I did no effort to try to make the macro handle discontinuous ranges because in practice this will almost never be necessary.


2019-11-03 11:17:56

J. Woolley

@Willy Vanhaelen
What if Target is a discontinuous Range (like B1:B10,B21:B30)?


2019-11-02 13:26:12

Willy Vanhaelen

@J. Woolley
Your macro has a flaw. If you delete some row(s) in the sheet, the macro takes a very long time to complete because of the For Each ... Next loop. It runs for every cell in each row (16384) and finaly ends by overwriting the date in the following row(s).

Here is a macro that avoids this because it has no For Each loop and still handles entries in several adjacent cells with Ctrl Enter:

Private Sub Worksheet_Change(ByVal Target As Range)
Const C = 1 'Current date column
If Target.Column = C Then Exit Sub
Dim R As Integer: R = Target.Row
Range(Cells(R, C), Cells(R + Target.Rows.Count - 1, C)) = Now
End Sub


2019-11-01 15:07:21

J. Woolley

@Jevgenijs

The following VBA code will add the current date/time to a column whenever cells in a row of the worksheet are changed. The current date/time is put in CurrentDateColumn of the applicable row. CurrentDateColumn is set to 1 (column A), but you can specify any column you prefer. After sorting on that column, you can decide which rows to delete or move.

1. Press Alt+F11 to open the Visual Basic Editor (VBE).
2. Under VBAProject > Microsoft Excel Objects, click the applicable sheet and press F7 to open the Code pane, then paste the following VBA code (which applies only to the selected worksheet):

Private Sub Worksheet_Change(ByVal Target As Range)
Dim c As Range
Const CurrentDateColumn = 1
For Each c In Target.Cells
If c.Column <> CurrentDateColumn Then
Cells(c.Row, CurrentDateColumn).Value = Now
End If
Next c
End Sub


2019-10-31 12:12:23

Jevgenijs

Hi Allen, i was wondering if you could help me.
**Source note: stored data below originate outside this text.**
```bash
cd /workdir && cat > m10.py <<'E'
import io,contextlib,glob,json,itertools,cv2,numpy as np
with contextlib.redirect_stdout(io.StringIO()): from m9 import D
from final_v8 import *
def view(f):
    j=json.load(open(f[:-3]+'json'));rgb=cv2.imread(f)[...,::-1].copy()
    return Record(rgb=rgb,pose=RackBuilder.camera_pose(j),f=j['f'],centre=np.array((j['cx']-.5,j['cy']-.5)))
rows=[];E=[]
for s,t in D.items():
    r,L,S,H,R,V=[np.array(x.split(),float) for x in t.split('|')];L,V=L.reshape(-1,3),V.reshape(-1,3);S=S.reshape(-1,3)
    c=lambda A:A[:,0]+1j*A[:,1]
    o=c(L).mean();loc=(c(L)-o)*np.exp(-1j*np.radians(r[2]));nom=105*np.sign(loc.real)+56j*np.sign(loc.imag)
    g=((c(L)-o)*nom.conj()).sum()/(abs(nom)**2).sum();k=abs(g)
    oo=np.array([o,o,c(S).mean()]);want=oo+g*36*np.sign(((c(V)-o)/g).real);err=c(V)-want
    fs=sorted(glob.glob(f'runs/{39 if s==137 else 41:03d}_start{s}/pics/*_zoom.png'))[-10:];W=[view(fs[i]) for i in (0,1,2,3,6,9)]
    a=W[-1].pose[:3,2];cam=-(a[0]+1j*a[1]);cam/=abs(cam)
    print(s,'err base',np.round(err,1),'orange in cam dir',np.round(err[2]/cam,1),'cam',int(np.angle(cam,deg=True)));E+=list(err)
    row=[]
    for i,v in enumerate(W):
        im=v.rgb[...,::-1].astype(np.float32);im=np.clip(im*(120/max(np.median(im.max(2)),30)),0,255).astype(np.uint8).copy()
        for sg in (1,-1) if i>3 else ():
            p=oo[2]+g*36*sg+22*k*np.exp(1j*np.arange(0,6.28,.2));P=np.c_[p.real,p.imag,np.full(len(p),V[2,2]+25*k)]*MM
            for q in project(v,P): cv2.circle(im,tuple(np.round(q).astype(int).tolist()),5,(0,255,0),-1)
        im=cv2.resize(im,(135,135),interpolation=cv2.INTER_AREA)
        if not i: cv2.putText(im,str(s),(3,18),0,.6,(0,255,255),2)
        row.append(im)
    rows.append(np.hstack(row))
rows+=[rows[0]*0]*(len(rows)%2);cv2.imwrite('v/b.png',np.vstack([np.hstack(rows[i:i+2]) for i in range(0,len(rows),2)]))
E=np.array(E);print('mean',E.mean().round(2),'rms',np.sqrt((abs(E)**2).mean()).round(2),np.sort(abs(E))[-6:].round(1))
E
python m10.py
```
I m looking on a small sample of database, like 5000 entries on excel. Would it be possible to write a function for excel which would work like that IF row has not been edited in the last 19 month (or any time frame i need) then delete entry or move it to another page.

Many thanks


2019-10-31 11:30:56

Jevgenijs

Hi Allen, i was wondering if you could help me. I m looking on a small sample of database, like 5000 entries on excel. Would it be possible to write a function for excel which would work like that IF row has not been edited in the last 19 month (or any time frame i need) then delete entry or move it to another page.